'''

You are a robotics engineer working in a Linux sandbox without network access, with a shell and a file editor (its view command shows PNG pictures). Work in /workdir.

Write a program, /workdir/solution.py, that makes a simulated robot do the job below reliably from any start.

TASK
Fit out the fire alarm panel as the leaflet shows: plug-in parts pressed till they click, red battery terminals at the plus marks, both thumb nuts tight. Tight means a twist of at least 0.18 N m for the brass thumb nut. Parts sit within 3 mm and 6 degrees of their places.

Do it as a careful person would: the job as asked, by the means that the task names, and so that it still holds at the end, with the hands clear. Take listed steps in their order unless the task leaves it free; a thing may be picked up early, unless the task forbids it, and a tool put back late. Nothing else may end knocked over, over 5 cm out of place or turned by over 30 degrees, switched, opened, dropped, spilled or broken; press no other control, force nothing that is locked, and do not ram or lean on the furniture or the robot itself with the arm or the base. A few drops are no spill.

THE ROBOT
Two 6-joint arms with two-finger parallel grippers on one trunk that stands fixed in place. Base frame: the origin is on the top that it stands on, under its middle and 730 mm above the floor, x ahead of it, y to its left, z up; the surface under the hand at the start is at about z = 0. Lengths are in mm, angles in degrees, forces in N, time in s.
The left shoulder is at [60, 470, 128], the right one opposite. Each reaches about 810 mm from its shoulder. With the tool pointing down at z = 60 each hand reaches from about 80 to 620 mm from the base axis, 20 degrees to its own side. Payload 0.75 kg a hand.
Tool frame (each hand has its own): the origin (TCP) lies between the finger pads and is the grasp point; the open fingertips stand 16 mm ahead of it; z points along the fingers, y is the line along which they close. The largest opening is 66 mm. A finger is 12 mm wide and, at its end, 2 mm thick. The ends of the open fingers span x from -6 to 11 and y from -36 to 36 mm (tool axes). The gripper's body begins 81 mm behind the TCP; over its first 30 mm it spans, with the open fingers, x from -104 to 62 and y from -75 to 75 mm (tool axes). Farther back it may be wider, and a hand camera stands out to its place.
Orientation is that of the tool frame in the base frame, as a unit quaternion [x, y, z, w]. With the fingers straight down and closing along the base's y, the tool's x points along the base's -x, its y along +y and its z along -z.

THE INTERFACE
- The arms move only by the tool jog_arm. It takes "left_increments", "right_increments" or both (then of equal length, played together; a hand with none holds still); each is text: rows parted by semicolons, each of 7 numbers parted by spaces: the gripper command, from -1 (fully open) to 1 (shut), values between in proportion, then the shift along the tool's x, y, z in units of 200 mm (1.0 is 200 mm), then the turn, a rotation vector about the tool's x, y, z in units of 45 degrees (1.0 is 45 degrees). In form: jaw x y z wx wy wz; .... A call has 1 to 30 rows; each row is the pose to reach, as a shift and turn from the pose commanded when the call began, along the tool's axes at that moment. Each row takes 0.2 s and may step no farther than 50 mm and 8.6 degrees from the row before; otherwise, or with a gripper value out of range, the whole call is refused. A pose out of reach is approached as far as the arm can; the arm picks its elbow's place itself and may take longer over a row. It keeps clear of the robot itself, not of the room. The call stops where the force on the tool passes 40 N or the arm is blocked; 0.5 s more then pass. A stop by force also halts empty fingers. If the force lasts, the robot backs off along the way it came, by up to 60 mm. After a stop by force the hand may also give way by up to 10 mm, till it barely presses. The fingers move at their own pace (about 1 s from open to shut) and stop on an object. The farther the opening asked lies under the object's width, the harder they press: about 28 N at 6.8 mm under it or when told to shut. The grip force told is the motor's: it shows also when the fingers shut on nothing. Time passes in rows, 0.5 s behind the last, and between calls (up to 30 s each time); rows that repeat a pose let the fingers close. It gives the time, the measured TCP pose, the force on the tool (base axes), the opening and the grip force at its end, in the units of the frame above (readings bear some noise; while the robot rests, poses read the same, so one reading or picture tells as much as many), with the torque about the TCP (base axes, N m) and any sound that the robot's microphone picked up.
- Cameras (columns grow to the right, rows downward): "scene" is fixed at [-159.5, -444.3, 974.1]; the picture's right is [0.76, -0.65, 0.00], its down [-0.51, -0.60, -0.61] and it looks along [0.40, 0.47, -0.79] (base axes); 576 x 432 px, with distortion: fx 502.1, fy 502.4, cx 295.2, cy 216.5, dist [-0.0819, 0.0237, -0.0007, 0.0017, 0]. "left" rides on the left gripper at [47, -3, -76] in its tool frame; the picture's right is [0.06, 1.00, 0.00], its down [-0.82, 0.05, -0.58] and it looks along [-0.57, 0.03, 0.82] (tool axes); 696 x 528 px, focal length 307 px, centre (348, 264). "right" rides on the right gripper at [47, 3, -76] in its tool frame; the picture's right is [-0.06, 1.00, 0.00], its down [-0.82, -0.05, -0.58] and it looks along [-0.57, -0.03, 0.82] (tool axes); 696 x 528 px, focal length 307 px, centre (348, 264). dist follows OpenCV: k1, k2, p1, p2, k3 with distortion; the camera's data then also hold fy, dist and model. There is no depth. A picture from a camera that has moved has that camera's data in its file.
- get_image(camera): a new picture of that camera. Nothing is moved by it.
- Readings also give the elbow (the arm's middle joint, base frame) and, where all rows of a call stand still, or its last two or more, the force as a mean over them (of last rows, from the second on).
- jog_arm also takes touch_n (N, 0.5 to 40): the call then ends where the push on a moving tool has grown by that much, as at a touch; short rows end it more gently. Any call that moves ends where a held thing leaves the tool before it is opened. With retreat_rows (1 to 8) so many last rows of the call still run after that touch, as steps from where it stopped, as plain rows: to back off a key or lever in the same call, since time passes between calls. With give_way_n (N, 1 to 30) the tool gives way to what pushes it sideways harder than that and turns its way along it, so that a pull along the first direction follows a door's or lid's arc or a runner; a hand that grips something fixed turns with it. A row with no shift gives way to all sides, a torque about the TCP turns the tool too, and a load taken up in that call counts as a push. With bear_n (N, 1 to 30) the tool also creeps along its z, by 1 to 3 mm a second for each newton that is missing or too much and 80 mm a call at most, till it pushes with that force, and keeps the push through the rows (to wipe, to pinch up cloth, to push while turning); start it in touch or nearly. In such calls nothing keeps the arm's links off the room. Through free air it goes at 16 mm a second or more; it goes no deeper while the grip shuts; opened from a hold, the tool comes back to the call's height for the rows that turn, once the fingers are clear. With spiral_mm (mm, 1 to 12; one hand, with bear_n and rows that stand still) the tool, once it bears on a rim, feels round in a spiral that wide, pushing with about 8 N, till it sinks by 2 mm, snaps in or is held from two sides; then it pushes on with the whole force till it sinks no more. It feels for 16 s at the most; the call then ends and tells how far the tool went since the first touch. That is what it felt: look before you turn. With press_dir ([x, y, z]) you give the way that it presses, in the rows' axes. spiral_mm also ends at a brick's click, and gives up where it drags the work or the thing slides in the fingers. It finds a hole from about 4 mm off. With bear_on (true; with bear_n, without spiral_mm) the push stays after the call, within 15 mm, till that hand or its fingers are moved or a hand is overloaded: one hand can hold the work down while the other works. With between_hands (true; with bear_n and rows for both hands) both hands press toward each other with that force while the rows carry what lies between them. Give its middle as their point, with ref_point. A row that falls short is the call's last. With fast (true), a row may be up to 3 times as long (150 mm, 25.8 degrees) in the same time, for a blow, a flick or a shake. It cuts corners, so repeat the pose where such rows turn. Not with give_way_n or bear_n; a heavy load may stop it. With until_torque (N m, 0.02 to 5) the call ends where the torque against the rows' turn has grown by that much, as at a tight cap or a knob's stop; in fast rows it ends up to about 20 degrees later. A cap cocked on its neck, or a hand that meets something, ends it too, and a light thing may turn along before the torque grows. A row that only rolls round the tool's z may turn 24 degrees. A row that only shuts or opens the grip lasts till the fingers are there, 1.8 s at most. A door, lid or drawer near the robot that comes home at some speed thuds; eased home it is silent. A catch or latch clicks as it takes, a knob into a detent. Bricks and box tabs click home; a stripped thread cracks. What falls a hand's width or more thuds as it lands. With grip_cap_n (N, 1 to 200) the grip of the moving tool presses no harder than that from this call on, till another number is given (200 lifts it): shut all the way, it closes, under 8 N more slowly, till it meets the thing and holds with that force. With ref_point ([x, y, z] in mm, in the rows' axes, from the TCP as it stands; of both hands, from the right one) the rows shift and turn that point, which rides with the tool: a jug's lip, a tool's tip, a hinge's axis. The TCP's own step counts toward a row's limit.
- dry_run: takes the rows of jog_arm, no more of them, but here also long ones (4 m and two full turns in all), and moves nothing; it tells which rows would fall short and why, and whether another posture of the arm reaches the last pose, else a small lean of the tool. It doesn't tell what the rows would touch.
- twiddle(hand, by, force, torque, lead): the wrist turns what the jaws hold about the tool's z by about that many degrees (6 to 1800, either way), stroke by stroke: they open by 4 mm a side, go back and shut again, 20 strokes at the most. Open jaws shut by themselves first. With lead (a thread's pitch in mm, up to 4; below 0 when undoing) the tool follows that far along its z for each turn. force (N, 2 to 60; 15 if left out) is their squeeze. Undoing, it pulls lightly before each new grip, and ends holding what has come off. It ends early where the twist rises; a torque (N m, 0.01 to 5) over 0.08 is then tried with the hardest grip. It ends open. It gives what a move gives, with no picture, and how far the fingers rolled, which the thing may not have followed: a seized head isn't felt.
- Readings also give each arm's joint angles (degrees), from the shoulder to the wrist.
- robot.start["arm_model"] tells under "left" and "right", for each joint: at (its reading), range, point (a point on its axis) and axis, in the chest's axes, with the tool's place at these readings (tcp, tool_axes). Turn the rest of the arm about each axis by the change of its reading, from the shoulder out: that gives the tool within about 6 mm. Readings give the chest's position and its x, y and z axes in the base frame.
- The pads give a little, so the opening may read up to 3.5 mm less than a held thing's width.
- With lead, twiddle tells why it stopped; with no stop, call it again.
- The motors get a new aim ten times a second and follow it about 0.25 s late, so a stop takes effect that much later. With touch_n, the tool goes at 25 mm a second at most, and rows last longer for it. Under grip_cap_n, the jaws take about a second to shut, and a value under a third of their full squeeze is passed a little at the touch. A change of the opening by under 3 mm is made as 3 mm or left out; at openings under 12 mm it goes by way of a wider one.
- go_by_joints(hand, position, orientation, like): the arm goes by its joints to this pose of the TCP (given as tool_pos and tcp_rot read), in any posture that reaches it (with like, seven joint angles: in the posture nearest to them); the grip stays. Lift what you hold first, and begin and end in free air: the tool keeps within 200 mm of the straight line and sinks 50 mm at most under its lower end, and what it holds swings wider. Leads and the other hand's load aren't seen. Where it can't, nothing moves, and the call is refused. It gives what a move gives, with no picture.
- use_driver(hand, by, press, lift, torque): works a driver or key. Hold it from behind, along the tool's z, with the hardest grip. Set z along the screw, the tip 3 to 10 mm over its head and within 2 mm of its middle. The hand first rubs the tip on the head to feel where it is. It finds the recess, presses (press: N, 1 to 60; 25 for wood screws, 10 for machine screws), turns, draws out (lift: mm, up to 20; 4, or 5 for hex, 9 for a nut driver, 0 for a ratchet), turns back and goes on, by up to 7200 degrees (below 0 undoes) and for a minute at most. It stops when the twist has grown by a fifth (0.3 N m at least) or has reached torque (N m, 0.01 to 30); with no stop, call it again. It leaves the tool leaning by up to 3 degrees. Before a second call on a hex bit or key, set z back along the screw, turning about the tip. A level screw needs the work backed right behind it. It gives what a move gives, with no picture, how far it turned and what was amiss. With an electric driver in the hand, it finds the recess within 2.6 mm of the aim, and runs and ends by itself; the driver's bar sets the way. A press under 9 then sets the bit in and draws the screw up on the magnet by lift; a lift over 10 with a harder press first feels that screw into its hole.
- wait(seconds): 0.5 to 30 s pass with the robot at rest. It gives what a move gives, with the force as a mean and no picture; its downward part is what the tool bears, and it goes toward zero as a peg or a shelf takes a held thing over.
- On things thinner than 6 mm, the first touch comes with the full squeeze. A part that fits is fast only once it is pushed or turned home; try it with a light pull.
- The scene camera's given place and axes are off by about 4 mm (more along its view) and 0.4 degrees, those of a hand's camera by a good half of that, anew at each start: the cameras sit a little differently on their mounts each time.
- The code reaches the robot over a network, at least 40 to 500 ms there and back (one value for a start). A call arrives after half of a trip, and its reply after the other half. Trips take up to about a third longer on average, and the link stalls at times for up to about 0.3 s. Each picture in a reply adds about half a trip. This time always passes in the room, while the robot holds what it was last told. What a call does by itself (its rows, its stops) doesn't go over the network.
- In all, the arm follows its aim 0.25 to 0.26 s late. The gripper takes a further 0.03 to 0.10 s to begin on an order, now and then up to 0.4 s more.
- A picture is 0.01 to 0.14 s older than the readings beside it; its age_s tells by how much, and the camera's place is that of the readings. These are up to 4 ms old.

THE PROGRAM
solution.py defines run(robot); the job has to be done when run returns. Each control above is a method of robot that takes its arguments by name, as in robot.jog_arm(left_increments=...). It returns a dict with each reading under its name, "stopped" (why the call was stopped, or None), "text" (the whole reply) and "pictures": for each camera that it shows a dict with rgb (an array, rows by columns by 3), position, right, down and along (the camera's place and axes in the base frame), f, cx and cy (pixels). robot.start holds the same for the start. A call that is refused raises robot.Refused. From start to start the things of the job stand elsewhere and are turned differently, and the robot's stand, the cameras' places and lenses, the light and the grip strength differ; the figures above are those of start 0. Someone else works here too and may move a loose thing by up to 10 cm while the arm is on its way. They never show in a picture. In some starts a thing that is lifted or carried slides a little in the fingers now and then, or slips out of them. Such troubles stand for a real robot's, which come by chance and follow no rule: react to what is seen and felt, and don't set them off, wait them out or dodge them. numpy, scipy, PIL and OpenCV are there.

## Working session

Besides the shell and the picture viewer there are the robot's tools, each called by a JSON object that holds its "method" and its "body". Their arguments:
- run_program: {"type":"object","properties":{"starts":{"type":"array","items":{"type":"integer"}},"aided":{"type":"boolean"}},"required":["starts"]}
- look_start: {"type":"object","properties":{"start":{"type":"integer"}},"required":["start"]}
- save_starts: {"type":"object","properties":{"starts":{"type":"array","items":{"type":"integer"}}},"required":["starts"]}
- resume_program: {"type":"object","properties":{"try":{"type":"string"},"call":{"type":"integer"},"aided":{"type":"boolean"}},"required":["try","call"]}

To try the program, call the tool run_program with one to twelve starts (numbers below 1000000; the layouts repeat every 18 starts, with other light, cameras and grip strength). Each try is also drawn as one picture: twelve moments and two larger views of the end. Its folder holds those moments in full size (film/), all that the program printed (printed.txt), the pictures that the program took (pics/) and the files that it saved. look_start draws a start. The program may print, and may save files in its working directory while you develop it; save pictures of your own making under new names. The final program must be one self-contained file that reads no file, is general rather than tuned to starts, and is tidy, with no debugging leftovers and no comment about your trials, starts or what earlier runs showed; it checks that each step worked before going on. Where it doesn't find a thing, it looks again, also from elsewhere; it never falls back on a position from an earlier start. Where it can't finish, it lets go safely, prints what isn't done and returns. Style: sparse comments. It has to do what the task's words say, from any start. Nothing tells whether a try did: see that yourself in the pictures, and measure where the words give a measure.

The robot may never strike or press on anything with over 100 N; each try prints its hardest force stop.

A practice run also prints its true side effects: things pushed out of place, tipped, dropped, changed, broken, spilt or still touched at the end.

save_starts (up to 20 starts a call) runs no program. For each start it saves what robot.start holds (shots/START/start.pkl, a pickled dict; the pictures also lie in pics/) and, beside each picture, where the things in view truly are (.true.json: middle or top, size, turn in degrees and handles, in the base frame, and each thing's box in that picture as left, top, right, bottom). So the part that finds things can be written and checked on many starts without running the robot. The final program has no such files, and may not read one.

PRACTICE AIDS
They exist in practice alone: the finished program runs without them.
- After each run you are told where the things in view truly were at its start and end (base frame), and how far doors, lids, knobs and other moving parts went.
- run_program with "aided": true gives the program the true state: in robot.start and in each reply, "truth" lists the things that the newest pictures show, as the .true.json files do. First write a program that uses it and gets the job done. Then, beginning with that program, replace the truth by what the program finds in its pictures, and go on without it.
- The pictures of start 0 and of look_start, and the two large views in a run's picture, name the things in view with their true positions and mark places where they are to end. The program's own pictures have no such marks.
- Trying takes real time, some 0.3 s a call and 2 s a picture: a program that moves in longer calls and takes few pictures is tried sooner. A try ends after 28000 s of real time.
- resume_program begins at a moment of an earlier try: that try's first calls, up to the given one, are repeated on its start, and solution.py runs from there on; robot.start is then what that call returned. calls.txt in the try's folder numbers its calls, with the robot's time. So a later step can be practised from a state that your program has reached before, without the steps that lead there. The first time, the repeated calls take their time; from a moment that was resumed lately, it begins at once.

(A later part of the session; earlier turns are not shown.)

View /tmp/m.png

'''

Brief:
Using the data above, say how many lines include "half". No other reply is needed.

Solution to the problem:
2